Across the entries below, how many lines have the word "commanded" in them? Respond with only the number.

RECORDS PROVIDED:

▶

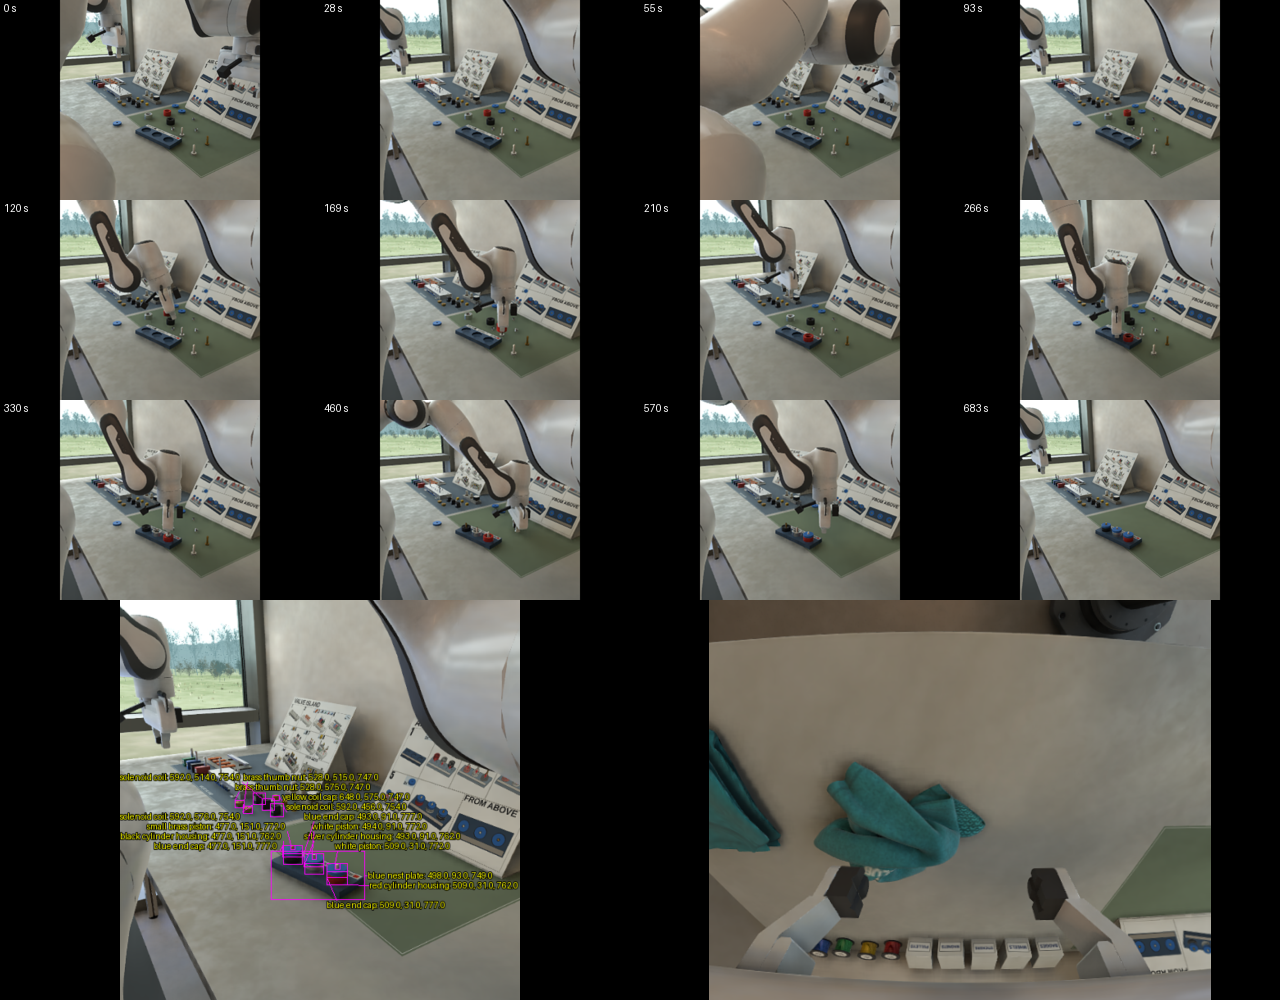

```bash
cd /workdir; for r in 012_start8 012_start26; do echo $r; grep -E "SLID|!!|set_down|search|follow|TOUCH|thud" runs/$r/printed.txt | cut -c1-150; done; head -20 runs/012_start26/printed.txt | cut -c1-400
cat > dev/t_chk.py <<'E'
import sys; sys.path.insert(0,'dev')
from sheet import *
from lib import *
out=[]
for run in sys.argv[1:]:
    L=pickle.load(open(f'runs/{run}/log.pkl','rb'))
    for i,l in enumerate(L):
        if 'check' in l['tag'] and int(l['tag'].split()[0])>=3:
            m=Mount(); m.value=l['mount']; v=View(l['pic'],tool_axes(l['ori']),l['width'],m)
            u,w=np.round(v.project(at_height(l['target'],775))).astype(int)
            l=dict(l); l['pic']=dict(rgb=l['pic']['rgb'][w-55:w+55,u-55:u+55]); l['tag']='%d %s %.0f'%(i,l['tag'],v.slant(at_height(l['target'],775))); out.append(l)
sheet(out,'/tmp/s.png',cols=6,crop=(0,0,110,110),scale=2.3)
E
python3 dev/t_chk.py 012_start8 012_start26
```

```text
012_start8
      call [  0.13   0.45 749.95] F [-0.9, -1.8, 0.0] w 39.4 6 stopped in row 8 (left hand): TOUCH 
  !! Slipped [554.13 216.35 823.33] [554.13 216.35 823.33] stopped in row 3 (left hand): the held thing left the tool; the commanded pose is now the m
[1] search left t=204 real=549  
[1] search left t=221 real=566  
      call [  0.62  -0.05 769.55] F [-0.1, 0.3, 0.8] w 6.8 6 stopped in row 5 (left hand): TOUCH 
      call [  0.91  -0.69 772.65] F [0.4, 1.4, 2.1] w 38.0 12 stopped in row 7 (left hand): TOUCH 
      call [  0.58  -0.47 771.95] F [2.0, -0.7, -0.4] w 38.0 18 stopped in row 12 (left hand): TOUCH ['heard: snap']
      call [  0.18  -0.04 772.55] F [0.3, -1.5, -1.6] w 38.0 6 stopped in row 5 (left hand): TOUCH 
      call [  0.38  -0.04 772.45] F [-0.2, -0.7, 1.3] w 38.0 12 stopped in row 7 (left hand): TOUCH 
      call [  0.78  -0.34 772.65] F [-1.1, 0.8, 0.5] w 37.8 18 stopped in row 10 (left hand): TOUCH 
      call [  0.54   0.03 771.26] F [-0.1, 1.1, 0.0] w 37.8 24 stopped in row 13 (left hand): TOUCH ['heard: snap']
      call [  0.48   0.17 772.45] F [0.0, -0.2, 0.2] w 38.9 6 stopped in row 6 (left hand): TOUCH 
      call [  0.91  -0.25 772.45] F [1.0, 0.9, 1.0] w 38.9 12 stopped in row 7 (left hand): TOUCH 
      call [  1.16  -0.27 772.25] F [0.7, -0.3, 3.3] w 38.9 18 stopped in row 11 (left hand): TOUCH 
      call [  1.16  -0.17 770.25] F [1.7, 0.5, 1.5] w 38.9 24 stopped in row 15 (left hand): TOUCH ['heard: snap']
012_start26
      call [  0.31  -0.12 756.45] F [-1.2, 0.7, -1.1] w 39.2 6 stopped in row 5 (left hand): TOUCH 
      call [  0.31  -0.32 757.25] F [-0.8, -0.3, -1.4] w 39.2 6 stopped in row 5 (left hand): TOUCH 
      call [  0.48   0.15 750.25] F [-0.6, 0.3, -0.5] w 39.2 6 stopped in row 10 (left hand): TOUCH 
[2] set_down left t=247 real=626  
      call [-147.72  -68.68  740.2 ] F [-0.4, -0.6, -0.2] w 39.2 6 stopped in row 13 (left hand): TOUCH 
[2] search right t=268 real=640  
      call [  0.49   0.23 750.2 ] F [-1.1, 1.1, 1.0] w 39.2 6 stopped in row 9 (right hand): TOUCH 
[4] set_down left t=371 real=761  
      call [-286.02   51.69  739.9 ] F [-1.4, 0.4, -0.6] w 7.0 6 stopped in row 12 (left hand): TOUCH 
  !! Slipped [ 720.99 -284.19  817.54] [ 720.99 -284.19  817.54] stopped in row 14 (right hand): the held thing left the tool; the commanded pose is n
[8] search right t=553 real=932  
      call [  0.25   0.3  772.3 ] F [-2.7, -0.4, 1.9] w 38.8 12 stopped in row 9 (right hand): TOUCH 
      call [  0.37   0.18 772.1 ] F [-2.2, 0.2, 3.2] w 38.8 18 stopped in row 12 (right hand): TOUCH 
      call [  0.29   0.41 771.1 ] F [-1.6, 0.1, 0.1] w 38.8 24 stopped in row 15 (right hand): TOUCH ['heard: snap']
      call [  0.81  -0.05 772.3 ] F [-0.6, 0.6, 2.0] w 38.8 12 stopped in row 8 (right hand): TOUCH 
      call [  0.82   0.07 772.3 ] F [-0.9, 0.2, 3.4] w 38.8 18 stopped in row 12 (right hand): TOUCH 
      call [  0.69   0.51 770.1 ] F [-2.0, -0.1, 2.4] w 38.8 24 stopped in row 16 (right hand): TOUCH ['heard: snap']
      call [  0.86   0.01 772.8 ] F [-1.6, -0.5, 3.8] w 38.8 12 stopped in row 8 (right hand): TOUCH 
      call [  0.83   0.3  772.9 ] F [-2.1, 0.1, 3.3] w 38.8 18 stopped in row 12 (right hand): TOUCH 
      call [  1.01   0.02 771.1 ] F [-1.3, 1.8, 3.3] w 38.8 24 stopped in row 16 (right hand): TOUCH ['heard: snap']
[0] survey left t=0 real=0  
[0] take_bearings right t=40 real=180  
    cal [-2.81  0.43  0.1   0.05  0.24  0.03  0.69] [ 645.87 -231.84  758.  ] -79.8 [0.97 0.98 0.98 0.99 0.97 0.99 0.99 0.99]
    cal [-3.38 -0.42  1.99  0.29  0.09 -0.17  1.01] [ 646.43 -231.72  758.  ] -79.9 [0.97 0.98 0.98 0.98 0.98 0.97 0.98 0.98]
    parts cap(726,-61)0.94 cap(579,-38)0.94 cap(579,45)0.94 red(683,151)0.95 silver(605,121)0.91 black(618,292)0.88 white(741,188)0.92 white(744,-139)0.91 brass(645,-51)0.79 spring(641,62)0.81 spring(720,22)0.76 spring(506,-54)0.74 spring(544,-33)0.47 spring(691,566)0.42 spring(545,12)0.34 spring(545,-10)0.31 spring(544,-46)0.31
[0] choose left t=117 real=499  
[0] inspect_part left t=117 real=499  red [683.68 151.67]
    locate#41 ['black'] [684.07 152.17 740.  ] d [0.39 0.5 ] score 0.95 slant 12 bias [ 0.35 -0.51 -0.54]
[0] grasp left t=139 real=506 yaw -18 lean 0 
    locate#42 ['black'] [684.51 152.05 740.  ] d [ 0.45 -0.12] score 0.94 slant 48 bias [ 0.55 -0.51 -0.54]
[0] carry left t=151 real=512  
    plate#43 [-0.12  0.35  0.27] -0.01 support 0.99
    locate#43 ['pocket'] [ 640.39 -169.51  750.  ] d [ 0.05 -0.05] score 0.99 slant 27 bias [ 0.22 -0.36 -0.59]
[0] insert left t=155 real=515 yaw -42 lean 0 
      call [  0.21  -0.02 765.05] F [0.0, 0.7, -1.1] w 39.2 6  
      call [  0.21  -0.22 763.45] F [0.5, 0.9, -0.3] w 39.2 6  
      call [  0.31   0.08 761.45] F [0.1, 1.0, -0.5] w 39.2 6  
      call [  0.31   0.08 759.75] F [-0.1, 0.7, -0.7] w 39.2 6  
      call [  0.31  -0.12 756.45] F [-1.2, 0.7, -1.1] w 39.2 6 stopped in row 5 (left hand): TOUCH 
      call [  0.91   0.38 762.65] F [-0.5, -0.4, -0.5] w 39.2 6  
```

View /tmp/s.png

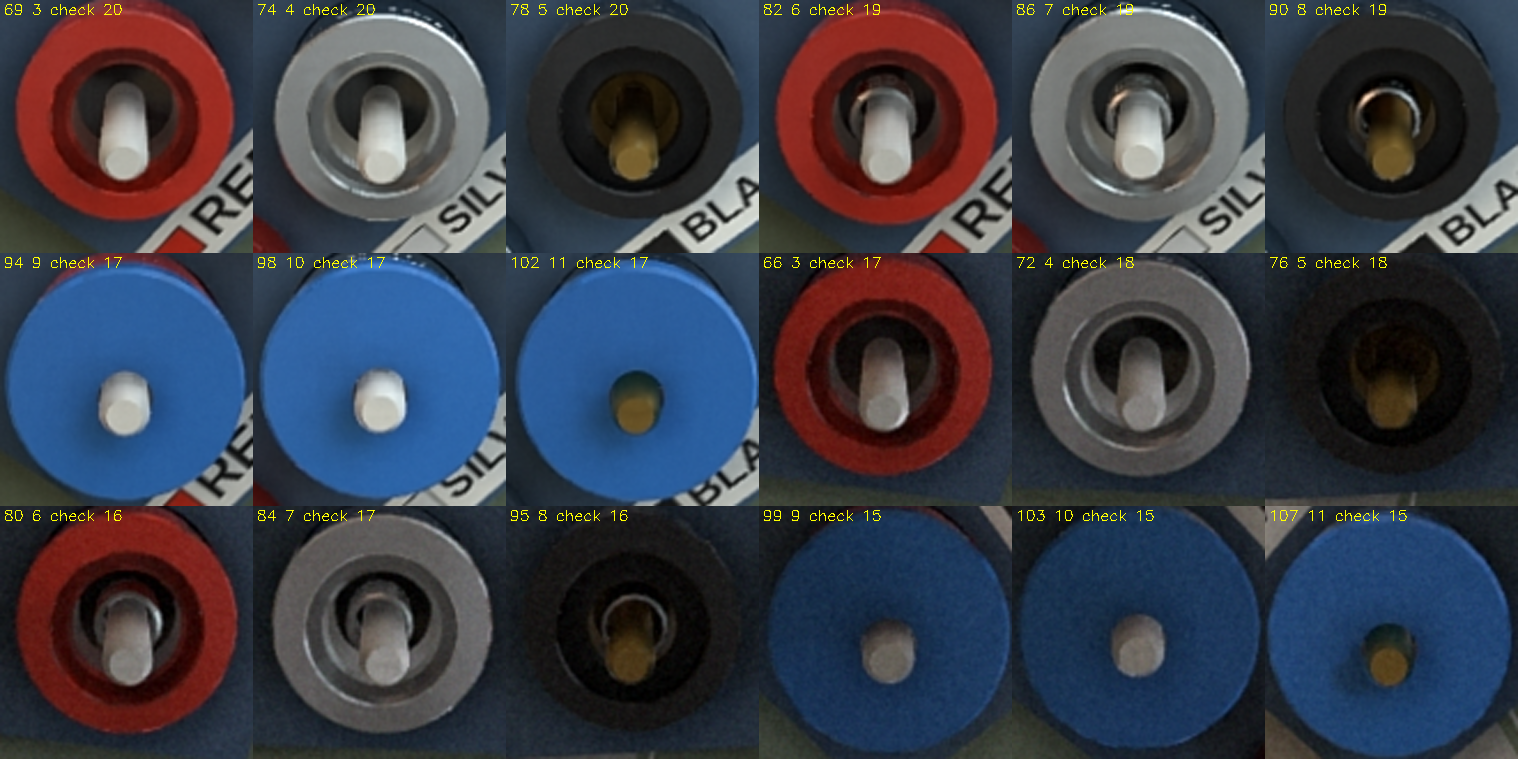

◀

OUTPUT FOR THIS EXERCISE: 2